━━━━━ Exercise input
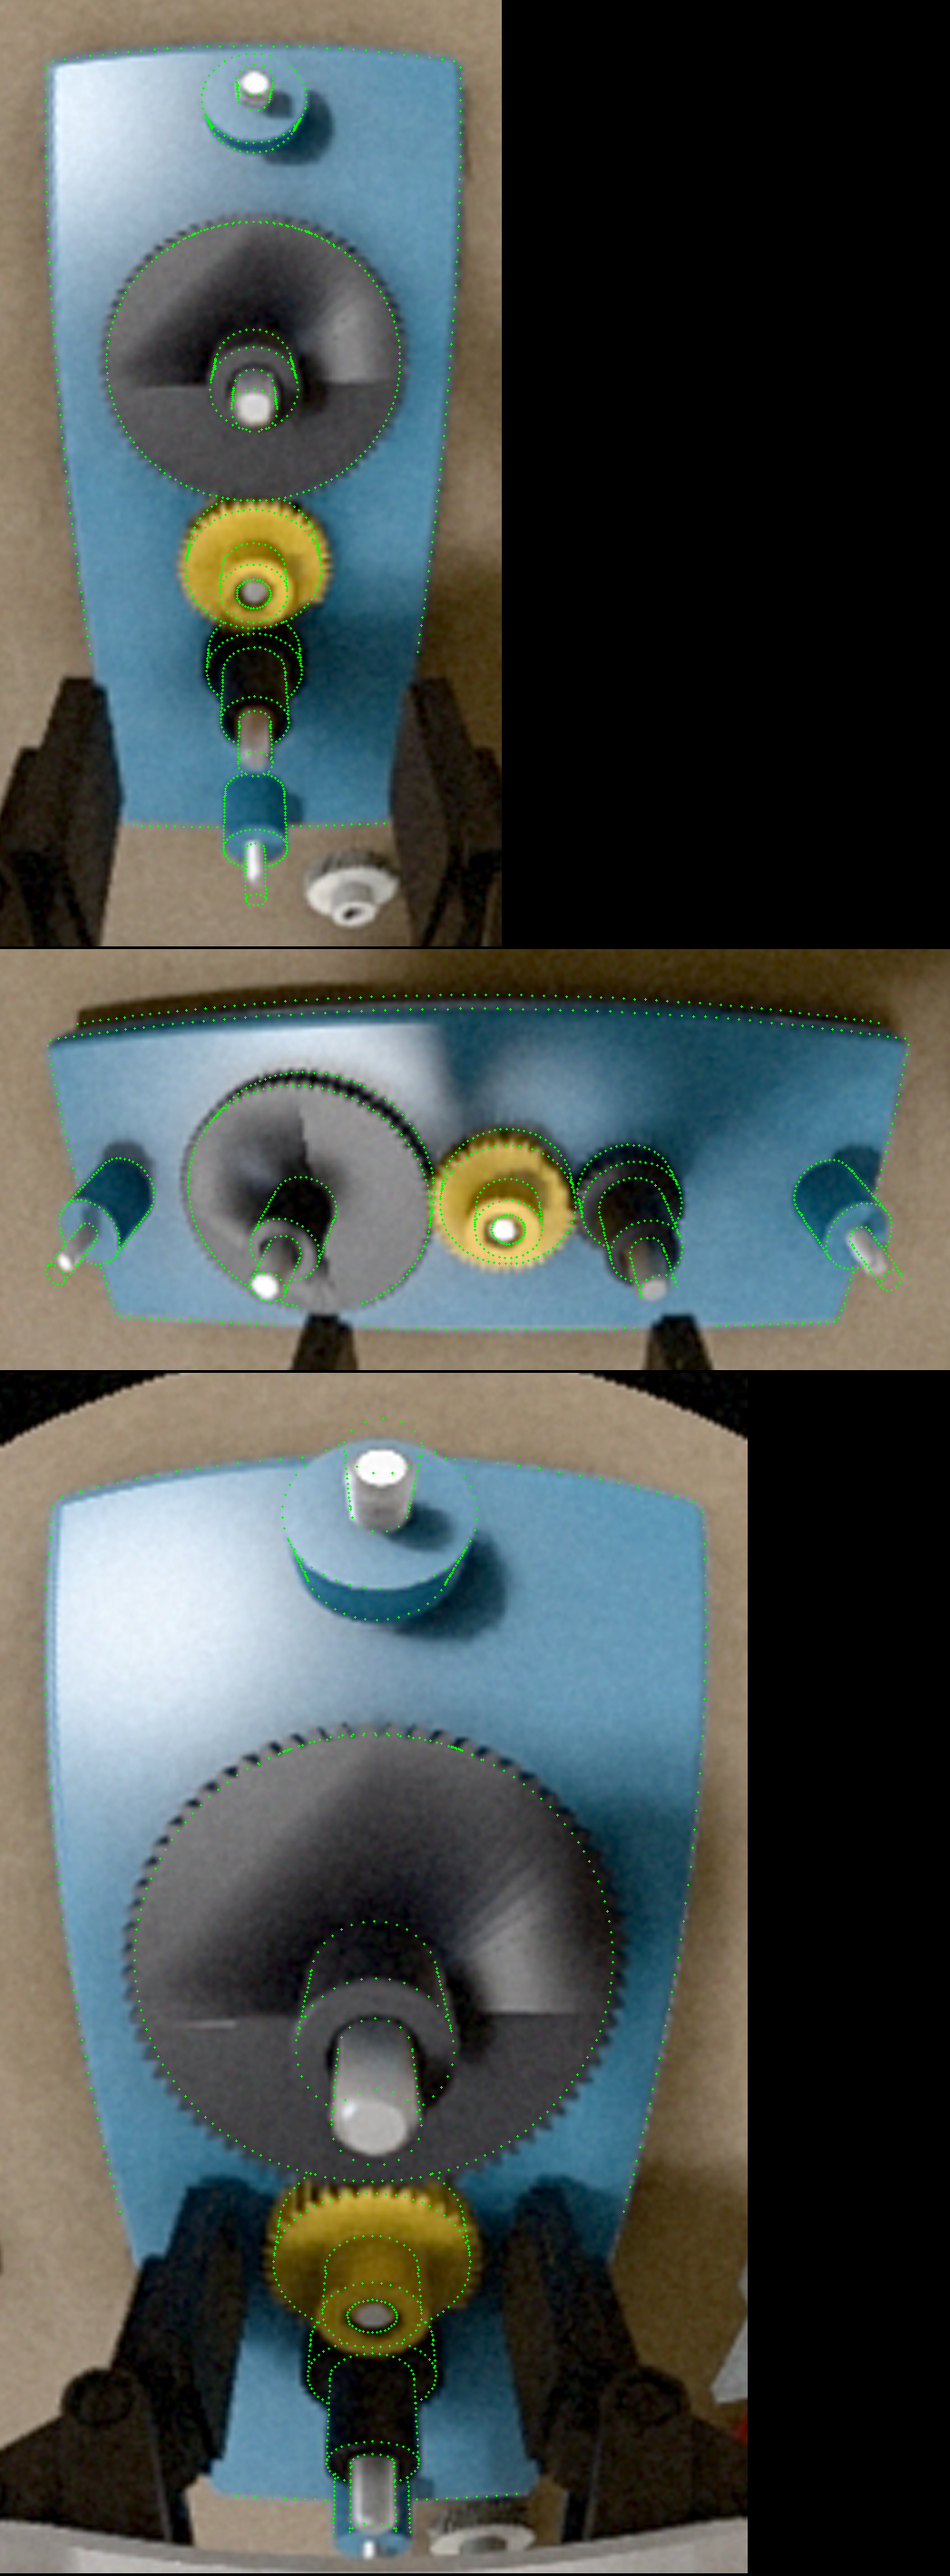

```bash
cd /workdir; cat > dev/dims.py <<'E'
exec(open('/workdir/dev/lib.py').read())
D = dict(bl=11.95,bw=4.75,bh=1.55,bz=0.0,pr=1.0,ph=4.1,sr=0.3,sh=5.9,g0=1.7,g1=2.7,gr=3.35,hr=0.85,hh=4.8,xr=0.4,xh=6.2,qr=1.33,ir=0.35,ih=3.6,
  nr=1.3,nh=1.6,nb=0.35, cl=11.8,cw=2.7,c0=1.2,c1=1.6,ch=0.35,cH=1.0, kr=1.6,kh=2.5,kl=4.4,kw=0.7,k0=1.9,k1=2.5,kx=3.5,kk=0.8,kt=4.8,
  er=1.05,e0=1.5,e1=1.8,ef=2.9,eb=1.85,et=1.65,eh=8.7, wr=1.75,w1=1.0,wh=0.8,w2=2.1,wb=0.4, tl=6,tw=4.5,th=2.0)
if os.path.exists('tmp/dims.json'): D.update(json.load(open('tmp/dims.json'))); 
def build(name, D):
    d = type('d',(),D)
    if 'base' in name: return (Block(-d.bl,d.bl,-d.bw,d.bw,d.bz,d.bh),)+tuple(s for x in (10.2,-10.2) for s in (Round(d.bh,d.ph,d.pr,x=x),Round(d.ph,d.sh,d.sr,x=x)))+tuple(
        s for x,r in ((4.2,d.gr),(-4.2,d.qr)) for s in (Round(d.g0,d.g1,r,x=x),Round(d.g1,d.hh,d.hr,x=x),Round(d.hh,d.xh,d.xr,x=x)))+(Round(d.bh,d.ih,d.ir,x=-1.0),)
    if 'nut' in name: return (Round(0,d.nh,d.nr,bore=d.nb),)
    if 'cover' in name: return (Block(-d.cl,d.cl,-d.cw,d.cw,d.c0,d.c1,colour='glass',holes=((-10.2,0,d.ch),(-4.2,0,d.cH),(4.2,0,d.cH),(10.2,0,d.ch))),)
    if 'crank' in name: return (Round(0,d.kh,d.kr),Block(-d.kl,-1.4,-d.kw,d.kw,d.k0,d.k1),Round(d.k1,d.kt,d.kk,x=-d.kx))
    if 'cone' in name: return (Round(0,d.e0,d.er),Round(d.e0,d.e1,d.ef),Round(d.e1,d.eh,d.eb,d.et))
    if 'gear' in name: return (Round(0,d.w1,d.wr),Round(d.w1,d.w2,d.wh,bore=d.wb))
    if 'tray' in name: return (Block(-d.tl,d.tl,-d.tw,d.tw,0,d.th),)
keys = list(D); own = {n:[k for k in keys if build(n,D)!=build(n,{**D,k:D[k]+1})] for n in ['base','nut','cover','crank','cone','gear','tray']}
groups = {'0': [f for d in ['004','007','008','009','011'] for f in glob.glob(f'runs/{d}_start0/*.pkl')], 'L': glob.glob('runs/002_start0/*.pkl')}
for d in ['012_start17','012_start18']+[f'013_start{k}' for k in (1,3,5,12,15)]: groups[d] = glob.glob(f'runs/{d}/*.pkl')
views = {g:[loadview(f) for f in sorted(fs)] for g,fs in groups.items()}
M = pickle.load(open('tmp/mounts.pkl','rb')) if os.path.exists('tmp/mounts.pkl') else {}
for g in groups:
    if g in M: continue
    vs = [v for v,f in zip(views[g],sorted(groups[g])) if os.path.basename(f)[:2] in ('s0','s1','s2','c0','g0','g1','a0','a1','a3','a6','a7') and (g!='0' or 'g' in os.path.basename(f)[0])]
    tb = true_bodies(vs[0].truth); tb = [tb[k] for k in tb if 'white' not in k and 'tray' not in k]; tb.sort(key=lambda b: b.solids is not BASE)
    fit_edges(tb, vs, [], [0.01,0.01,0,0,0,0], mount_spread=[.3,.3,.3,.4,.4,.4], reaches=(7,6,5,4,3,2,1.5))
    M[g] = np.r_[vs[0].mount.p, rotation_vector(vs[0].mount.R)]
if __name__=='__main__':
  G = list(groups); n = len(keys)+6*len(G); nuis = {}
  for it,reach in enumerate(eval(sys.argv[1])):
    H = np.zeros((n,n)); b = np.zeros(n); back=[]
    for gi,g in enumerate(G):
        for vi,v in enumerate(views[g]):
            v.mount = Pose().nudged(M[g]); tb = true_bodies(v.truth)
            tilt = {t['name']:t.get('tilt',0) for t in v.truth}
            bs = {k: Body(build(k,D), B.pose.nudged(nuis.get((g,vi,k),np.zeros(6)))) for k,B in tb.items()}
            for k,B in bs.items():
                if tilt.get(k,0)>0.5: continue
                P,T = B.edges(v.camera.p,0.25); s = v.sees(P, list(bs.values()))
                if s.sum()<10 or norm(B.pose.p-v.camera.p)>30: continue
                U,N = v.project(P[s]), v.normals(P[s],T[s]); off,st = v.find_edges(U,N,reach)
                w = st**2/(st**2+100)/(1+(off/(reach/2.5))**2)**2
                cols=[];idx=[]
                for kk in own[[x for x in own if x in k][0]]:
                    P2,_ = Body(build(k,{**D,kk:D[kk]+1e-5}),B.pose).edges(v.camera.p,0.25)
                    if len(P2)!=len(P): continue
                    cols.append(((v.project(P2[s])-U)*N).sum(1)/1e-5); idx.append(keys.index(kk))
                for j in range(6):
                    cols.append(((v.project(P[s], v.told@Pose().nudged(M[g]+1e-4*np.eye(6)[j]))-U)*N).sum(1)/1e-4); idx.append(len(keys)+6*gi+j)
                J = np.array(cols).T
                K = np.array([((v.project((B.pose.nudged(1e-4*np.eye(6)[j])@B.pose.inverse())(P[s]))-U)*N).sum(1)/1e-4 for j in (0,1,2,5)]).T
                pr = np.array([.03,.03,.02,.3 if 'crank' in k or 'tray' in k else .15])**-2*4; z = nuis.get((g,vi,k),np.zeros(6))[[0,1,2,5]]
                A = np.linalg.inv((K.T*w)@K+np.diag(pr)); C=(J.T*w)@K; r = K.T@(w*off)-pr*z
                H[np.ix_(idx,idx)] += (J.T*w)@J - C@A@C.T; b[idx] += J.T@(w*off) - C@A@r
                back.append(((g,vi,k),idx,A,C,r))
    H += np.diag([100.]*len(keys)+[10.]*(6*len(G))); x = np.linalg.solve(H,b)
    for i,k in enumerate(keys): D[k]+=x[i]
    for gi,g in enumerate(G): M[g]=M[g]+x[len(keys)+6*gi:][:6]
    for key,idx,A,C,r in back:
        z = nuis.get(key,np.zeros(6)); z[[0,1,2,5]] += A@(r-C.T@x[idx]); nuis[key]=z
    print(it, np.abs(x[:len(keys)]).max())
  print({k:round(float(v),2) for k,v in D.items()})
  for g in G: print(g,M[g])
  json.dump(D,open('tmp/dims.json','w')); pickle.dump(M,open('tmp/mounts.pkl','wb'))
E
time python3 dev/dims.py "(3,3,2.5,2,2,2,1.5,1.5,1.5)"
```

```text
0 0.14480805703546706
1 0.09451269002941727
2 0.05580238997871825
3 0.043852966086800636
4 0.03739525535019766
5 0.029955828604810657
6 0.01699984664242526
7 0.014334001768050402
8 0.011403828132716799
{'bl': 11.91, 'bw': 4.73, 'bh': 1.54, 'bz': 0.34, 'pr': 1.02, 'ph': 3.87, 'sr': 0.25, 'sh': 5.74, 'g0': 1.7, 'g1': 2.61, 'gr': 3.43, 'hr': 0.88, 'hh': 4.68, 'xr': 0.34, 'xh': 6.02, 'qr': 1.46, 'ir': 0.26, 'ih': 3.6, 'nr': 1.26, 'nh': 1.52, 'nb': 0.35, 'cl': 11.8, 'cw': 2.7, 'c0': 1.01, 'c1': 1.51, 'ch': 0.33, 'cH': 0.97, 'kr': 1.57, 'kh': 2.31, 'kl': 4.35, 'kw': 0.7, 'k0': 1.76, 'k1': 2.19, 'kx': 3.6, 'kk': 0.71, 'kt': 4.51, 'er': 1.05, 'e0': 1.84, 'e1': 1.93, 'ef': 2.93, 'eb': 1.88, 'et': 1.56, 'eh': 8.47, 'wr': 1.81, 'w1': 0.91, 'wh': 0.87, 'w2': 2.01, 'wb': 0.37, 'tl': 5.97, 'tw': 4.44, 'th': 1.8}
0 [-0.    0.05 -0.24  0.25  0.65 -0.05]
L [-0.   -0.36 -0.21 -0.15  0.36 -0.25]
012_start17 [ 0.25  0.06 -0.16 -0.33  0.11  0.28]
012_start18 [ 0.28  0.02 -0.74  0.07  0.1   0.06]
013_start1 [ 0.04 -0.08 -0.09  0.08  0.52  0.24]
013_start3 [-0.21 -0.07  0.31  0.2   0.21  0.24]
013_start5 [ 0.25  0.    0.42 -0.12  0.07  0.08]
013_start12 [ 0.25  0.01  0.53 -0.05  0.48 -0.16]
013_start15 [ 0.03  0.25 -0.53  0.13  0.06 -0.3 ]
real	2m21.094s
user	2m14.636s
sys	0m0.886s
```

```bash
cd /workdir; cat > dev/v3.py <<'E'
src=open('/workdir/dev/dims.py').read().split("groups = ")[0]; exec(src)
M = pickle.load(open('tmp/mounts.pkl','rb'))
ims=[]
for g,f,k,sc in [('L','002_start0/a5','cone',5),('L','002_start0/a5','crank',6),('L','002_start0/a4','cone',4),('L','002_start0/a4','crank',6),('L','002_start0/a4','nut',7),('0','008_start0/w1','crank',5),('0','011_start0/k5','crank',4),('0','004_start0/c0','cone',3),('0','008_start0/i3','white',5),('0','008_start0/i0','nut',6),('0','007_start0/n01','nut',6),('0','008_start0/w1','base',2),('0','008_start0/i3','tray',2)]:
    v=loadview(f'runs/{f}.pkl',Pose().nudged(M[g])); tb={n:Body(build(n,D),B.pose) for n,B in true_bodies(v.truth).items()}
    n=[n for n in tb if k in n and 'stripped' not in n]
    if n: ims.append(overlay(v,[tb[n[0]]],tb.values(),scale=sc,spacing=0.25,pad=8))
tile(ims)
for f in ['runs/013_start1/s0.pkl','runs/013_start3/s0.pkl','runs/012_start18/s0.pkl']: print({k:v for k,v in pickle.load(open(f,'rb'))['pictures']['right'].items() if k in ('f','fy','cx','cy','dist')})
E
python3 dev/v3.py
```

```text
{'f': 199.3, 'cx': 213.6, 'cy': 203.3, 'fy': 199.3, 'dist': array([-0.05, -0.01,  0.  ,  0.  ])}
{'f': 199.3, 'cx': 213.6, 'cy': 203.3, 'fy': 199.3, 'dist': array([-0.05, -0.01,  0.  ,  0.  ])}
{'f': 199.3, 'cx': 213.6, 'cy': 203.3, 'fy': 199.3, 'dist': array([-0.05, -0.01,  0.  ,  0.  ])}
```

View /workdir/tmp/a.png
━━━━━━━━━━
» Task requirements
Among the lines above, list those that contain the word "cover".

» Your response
    if 'cover' in name: return (Block(-d.cl,d.cl,-d.cw,d.cw,d.c0,d.c1,colour='glass',holes=((-10.2,0,d.ch),(-4.2,0,d.cH),(4.2,0,d.cH),(10.2,0,d.ch))),)
keys = list(D); own = {n:[k for k in keys if build(n,D)!=build(n,{**D,k:D[k]+1})] for n in ['base','nut','cover','crank','cone','gear','tray']}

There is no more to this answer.